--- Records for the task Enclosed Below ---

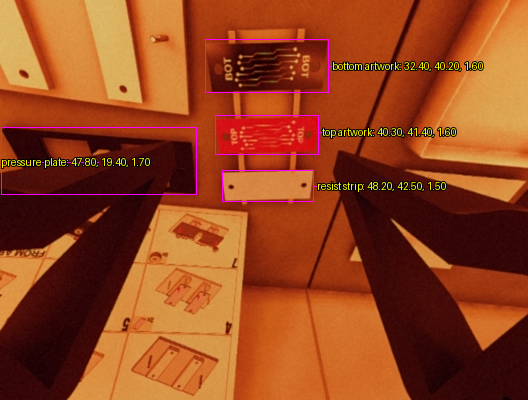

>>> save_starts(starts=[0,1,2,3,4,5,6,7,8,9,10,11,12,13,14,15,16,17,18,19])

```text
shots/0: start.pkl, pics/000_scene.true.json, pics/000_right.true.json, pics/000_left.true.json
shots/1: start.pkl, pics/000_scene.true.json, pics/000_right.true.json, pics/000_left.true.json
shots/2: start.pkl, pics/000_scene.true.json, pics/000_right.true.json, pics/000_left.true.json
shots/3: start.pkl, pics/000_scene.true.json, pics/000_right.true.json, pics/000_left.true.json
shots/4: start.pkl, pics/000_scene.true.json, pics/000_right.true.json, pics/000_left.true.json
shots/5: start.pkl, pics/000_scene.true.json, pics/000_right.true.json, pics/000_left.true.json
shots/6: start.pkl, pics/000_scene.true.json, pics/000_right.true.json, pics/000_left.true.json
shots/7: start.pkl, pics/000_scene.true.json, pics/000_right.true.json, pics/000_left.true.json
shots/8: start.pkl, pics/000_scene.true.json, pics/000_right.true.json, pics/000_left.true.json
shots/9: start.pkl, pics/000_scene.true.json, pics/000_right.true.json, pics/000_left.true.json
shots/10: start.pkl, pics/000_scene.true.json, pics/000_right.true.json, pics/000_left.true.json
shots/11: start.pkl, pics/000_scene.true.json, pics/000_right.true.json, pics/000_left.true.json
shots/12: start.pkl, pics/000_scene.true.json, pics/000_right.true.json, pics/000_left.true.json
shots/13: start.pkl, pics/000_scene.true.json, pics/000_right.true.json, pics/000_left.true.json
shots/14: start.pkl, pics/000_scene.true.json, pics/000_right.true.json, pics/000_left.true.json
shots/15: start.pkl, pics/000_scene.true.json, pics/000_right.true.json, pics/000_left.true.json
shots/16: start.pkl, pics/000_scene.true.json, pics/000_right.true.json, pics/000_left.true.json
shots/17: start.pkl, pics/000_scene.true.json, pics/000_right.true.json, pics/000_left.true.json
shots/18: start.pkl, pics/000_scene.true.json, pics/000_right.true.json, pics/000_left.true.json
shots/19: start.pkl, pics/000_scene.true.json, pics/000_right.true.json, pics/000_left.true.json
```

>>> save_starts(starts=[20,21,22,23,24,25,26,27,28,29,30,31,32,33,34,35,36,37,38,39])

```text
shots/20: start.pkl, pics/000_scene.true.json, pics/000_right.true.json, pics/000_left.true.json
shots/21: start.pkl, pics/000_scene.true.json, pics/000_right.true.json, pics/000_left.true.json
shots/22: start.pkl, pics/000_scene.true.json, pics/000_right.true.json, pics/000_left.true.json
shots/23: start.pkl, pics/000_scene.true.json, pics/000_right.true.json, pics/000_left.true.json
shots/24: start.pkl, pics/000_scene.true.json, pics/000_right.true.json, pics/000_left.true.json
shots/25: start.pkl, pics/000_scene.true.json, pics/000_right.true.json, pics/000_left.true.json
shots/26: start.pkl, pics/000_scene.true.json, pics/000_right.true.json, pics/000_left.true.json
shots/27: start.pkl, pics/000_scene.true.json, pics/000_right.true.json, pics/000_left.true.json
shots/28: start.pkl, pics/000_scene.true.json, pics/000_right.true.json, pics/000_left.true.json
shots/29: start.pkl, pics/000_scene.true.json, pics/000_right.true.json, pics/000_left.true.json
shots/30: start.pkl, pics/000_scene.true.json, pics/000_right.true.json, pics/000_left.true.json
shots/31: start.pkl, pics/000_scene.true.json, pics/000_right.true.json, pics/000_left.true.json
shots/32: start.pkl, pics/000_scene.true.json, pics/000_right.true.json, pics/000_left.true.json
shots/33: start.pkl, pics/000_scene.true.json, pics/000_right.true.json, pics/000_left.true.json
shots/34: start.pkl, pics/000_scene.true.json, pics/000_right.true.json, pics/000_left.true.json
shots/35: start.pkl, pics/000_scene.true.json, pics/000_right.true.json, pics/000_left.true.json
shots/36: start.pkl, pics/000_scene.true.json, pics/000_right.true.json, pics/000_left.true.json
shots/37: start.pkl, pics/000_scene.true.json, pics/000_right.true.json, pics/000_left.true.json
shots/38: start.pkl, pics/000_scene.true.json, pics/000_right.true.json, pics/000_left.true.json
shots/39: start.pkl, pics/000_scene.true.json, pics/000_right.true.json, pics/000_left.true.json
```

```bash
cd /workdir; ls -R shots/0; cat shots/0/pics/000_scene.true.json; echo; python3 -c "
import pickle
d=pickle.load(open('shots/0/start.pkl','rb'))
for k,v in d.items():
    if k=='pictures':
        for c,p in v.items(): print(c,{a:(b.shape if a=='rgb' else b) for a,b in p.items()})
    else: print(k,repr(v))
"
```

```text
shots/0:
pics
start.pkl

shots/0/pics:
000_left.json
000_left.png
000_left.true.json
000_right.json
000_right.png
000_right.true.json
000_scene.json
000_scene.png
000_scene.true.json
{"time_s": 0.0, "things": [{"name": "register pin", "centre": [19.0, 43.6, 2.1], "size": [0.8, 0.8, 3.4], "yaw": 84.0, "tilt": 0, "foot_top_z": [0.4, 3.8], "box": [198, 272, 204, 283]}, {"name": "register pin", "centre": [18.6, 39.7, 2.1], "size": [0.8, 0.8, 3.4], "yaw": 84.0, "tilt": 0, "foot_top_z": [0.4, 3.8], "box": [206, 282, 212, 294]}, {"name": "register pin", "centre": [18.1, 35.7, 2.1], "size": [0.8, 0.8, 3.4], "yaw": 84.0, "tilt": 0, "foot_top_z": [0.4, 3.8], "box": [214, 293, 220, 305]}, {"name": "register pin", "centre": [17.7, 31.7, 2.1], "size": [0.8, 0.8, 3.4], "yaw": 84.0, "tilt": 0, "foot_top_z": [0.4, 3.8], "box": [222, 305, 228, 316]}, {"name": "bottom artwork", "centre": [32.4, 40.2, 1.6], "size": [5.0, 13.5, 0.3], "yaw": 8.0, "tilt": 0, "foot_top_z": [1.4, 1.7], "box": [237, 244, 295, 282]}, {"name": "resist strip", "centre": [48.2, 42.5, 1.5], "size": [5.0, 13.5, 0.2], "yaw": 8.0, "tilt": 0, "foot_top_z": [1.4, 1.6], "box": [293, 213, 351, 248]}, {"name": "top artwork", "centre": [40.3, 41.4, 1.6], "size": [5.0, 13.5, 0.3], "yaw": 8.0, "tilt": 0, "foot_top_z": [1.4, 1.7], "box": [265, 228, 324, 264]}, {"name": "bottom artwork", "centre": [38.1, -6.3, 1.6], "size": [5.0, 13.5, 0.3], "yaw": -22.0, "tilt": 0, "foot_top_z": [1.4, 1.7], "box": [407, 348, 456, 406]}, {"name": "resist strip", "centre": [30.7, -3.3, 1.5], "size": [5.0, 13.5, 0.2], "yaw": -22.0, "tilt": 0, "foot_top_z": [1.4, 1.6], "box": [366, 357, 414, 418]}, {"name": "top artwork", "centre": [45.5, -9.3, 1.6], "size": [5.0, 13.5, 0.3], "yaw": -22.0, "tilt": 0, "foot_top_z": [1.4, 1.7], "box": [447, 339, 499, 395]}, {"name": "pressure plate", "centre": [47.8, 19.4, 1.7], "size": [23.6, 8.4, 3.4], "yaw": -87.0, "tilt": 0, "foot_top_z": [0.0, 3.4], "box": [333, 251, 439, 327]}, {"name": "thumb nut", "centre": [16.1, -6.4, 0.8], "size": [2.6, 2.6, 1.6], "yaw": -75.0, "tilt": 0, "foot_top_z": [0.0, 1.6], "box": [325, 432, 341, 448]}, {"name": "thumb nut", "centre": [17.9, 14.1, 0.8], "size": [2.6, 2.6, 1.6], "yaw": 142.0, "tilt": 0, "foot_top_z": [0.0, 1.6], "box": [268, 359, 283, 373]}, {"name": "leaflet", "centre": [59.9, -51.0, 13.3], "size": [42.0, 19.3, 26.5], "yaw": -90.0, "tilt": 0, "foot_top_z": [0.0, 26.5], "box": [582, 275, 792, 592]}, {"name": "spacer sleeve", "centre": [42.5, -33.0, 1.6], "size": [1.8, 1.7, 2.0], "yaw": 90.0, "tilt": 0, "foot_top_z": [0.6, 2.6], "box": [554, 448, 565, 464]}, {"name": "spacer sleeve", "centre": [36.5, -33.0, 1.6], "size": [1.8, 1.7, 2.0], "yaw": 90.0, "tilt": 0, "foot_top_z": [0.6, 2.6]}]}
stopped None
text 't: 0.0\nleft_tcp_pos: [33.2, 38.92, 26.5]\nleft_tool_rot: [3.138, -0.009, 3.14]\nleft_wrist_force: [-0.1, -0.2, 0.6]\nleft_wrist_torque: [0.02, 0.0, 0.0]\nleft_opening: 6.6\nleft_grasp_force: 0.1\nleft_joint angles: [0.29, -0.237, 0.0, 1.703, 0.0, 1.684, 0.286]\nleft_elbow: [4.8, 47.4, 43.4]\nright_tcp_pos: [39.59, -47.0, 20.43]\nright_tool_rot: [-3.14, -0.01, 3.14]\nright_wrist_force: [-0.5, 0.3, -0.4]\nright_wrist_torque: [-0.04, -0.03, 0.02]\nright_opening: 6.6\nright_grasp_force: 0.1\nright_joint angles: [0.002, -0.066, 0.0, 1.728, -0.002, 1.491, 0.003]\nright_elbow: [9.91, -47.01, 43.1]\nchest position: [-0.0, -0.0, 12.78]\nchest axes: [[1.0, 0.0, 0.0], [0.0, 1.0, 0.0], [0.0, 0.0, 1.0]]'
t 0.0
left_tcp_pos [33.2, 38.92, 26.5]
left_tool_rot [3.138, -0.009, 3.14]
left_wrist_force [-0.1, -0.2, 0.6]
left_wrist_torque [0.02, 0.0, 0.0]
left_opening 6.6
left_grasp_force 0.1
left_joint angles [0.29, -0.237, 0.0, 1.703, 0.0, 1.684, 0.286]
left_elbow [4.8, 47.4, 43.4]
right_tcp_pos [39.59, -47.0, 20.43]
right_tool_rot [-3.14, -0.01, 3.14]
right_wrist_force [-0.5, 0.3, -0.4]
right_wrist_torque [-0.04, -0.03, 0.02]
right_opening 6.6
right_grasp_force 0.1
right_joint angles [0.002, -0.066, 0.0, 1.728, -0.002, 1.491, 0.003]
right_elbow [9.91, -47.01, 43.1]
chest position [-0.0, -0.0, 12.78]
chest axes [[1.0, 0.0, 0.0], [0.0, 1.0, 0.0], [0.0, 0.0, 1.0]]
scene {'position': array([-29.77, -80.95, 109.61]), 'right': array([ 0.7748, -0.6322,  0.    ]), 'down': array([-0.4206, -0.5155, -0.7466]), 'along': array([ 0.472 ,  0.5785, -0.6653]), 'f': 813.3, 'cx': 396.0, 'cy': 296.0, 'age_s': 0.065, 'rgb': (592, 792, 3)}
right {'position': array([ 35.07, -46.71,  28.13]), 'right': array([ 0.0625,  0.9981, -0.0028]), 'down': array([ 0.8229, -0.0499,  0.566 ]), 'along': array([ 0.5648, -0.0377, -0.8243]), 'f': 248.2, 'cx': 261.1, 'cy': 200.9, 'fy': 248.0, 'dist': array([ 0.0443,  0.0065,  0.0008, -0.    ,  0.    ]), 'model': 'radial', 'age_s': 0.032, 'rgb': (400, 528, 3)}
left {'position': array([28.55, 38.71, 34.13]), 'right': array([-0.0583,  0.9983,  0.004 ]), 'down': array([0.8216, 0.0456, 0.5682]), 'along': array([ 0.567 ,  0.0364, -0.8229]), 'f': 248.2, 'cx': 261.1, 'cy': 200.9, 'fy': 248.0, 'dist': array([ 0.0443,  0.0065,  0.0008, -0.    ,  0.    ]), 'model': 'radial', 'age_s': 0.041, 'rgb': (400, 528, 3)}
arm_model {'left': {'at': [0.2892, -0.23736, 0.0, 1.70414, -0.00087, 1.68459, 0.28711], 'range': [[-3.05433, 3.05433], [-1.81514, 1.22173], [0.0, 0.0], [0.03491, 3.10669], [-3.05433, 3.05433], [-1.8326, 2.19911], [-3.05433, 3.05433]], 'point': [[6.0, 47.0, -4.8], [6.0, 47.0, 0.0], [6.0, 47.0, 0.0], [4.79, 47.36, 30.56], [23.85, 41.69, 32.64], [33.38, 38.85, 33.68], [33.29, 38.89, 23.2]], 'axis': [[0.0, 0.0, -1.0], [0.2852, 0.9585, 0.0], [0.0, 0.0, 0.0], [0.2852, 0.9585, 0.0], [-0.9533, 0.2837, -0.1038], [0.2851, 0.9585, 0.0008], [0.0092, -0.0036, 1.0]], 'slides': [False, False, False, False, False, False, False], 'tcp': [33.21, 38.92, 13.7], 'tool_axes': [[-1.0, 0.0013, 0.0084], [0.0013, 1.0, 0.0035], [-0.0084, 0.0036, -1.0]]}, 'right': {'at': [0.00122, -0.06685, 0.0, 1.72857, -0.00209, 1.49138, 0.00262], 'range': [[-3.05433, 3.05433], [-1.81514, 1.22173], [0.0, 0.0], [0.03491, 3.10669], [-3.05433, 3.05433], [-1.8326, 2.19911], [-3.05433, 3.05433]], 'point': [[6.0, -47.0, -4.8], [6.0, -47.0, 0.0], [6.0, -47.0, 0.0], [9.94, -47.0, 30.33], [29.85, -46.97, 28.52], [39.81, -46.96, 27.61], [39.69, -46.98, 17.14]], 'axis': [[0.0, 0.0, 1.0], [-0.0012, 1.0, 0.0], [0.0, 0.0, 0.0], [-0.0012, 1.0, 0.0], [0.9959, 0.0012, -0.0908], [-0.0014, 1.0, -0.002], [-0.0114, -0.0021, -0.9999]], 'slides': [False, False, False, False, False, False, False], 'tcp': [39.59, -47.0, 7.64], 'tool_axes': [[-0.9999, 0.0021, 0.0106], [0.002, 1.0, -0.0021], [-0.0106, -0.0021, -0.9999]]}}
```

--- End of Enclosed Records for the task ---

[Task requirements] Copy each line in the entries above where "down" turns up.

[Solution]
scene {'position': array([-29.77, -80.95, 109.61]), 'right': array([ 0.7748, -0.6322,  0.    ]), 'down': array([-0.4206, -0.5155, -0.7466]), 'along': array([ 0.472 ,  0.5785, -0.6653]), 'f': 813.3, 'cx': 396.0, 'cy': 296.0, 'age_s': 0.065, 'rgb': (592, 792, 3)}
right {'position': array([ 35.07, -46.71,  28.13]), 'right': array([ 0.0625,  0.9981, -0.0028]), 'down': array([ 0.8229, -0.0499,  0.566 ]), 'along': array([ 0.5648, -0.0377, -0.8243]), 'f': 248.2, 'cx': 261.1, 'cy': 200.9, 'fy': 248.0, 'dist': array([ 0.0443,  0.0065,  0.0008, -0.    ,  0.    ]), 'model': 'radial', 'age_s': 0.032, 'rgb': (400, 528, 3)}
left {'position': array([28.55, 38.71, 34.13]), 'right': array([-0.0583,  0.9983,  0.004 ]), 'down': array([0.8216, 0.0456, 0.5682]), 'along': array([ 0.567 ,  0.0364, -0.8229]), 'f': 248.2, 'cx': 261.1, 'cy': 200.9, 'fy': 248.0, 'dist': array([ 0.0443,  0.0065,  0.0008, -0.    ,  0.    ]), 'model': 'radial', 'age_s': 0.041, 'rgb': (400, 528, 3)}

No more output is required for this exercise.